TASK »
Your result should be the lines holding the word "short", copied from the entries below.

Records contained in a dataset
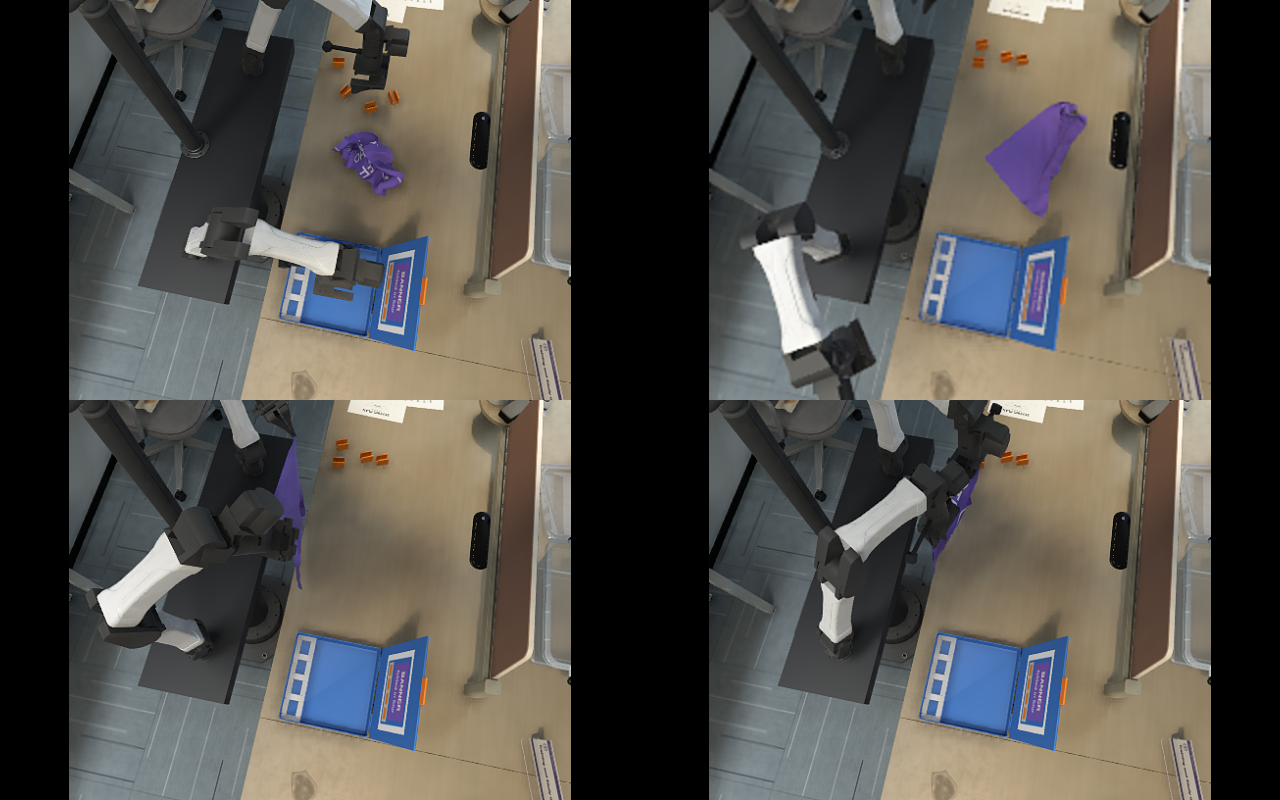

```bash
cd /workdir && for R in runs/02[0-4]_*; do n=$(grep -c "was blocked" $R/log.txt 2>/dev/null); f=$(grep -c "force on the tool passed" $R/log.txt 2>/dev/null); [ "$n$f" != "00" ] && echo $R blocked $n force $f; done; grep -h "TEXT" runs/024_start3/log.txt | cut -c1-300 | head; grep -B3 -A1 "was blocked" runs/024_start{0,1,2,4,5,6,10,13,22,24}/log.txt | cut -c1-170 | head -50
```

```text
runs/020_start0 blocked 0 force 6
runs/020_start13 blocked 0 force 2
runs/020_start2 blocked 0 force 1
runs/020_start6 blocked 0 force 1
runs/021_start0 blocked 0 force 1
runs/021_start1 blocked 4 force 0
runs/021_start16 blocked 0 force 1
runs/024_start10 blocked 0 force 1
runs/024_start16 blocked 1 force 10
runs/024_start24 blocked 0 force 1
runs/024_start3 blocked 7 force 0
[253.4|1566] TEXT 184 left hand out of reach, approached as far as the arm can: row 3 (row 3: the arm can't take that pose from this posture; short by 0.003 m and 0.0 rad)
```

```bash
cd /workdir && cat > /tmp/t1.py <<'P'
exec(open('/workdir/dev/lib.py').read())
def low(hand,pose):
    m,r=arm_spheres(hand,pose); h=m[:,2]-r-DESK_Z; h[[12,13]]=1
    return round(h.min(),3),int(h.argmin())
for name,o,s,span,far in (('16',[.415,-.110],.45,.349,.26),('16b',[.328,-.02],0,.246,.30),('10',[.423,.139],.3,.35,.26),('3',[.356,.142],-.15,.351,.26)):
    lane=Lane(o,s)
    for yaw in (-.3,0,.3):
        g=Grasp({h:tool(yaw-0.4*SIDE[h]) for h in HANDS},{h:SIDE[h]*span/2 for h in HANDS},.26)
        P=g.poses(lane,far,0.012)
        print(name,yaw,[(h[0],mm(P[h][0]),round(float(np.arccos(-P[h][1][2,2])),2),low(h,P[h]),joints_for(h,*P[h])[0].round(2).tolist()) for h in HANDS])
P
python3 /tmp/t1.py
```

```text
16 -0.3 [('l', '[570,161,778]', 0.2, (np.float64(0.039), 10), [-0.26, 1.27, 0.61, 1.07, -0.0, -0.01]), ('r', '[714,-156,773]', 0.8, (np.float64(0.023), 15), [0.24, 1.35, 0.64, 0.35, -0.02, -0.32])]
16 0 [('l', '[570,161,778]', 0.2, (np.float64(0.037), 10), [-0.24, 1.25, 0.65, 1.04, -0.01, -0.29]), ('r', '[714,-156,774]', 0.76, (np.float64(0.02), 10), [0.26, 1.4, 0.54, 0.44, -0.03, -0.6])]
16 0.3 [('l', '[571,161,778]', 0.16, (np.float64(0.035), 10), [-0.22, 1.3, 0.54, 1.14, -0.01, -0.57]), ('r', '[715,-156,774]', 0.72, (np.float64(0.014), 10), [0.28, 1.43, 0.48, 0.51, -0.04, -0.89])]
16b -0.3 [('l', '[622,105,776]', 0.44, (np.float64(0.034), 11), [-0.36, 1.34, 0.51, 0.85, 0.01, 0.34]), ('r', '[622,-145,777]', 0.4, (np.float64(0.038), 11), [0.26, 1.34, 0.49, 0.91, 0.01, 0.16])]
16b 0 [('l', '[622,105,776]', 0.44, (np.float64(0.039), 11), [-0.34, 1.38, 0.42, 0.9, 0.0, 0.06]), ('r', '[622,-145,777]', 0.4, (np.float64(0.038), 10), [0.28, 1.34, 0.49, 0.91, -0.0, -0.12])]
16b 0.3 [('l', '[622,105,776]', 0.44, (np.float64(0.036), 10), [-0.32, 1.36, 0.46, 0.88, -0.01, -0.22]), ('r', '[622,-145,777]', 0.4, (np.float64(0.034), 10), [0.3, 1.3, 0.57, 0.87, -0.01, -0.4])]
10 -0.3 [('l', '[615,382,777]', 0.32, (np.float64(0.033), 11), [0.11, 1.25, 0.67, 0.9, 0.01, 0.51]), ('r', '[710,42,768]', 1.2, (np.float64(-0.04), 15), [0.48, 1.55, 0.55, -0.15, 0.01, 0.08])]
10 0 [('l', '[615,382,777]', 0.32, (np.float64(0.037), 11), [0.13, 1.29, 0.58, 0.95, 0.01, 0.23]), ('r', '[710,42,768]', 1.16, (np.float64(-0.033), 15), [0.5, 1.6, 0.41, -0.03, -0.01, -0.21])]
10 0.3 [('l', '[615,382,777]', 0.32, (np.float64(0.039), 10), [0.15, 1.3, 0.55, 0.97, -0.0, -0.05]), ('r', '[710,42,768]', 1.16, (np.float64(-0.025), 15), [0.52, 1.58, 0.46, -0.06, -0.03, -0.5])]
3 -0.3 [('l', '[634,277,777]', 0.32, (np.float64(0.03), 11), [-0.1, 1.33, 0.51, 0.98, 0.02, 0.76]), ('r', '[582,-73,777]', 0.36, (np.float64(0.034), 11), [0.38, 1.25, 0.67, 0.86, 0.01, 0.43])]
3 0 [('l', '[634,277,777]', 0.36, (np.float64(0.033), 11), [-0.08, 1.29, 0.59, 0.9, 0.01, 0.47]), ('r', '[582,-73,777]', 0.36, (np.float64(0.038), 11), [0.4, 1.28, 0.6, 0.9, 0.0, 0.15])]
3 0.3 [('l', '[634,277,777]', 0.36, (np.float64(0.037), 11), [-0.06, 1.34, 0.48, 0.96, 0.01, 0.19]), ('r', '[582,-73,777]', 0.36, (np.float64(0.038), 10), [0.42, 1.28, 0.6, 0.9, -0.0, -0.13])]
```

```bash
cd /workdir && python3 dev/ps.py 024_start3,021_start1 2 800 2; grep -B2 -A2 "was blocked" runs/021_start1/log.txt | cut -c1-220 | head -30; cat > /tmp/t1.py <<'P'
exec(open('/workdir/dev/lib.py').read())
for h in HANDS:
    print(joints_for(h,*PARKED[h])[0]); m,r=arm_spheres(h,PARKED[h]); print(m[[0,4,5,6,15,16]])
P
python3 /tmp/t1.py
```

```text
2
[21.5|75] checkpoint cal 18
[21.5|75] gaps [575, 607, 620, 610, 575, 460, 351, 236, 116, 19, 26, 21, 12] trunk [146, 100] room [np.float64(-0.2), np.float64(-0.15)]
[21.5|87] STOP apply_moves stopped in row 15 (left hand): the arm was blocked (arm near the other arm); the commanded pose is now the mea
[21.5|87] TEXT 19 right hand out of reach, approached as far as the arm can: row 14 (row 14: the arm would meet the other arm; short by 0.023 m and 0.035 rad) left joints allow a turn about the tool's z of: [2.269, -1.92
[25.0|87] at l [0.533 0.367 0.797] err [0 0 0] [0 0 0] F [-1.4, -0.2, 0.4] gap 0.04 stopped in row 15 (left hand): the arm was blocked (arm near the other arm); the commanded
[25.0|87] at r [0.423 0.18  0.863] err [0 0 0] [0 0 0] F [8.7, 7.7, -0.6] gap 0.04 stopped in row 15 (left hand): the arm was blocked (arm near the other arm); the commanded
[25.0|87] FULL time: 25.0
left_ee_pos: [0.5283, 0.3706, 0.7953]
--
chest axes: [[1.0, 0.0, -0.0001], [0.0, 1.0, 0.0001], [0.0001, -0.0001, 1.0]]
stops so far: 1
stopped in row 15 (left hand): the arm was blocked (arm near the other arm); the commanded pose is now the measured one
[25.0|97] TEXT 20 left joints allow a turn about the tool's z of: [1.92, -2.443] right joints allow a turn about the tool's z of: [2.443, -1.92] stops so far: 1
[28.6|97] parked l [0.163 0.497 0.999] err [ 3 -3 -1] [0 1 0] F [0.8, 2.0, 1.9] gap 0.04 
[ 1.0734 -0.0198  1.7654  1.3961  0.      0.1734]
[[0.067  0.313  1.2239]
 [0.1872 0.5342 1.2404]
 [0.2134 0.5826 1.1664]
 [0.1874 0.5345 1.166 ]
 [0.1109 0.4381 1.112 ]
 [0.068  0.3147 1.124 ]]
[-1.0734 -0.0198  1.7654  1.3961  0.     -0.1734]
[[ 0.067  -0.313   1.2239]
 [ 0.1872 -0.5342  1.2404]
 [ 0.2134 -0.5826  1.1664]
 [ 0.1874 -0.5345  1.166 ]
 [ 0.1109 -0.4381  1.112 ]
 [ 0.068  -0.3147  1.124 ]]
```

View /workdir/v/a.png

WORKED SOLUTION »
[253.4|1566] TEXT 184 left hand out of reach, approached as far as the arm can: row 3 (row 3: the arm can't take that pose from this posture; short by 0.003 m and 0.0 rad)
[21.5|87] TEXT 19 right hand out of reach, approached as far as the arm can: row 14 (row 14: the arm would meet the other arm; short by 0.023 m and 0.035 rad) left joints allow a turn about the tool's z of: [2.269, -1.92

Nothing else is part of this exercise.